Grootvadersbos False Button Spider

Scientific classification
- Kingdom: Animalia
- Phylum: Arthropoda
- Subphylum: Chelicerata
- Class: Arachnida
- Order: Araneae
- Infraorder: Araneomorphae
- Family: Theridiidae
- Genus: Steatoda
- Species: S. foravae
- Binomial name: Steatoda foravae Dippenaar-Schoeman & Müller, 1992

= Steatoda foravae =

- Authority: Dippenaar-Schoeman & Müller, 1992

Species of spider

Steatoda foravae is a species of spider in the family Theridiidae. It is endemic to South Africa and commonly known as the Grootvadersbos false button spider.

==Distribution==
Steatoda foravae is known only from South Africa, where it has been recorded from two provinces at altitudes ranging from 125 to 932 m. Locations include Grootvadersbos near Heidelberg, Silaka Nature Reserve, Swartberg Nature Reserve, and Tulbagh.

==Habitat and ecology==
Steatoda foravae constructs three-dimensional webs in dark places, usually close to the substrate.

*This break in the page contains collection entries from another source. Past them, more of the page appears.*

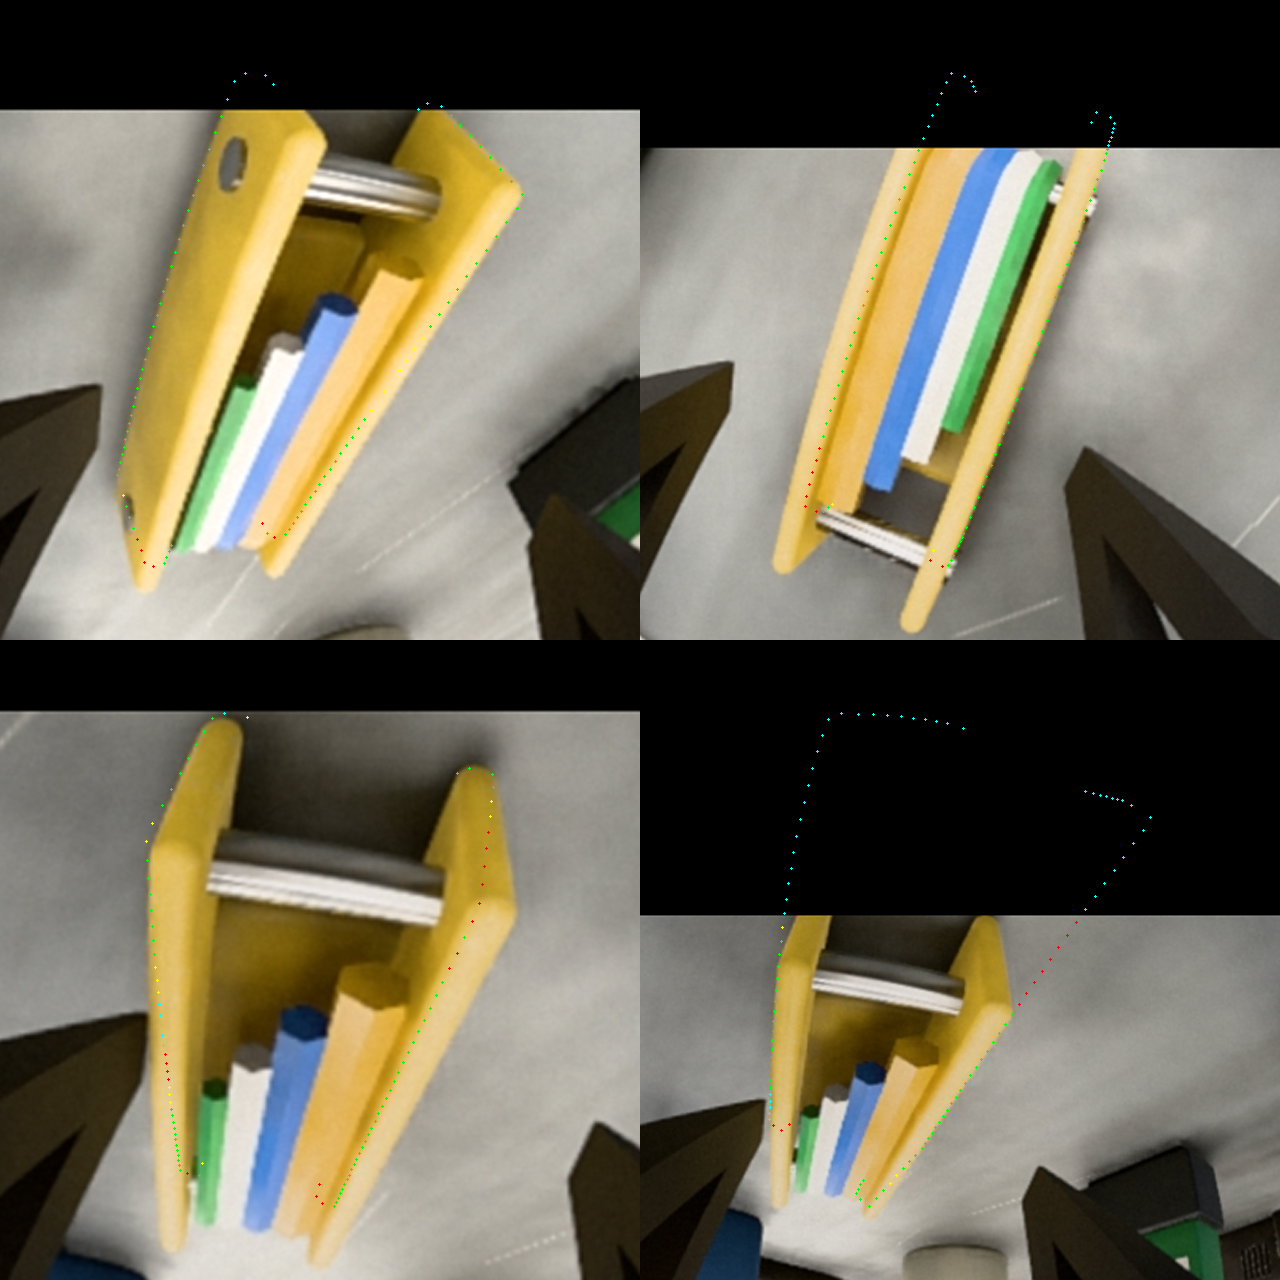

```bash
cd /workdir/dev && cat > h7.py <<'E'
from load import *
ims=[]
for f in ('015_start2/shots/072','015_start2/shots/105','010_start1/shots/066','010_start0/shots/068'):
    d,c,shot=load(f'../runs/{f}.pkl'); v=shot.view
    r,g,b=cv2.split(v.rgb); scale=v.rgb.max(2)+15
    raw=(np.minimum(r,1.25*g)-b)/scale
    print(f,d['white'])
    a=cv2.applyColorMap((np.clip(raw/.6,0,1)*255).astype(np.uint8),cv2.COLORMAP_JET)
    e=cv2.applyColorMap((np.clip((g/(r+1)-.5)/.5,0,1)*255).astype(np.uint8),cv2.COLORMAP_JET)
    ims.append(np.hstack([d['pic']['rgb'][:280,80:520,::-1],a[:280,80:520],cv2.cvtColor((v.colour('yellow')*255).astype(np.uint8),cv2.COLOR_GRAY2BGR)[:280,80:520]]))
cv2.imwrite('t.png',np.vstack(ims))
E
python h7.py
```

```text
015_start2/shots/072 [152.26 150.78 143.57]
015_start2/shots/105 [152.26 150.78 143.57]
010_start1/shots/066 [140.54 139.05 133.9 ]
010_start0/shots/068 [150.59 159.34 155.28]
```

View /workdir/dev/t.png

The species has been found in large numbers in the indigenous forest Grootvadersbos, which forms part of the Boosmansbos Wilderness Area. These spiders build their webs beneath logs, stones, and other debris, under bark, or in crevices in boulders, rock faces, and tree trunks up to a height of 2 m.

==Venom==
Investigation into the relative toxicity to laboratory mice showed that S. foravae is at least 10 to 12 times less venomous than the black button Latrodectus indistinctus.

==Conservation==
Steatoda foravae is listed as Least Concern due to its wide geographical range. The species is protected in Silaka Nature Reserve, Grootvadersbos Nature Reserve, and Swartberg Nature Reserve.

==Taxonomy==
Steatoda foravae was described by Dippenaar-Schoeman and Müller in 1992 from Grootvadersbos near Heidelberg.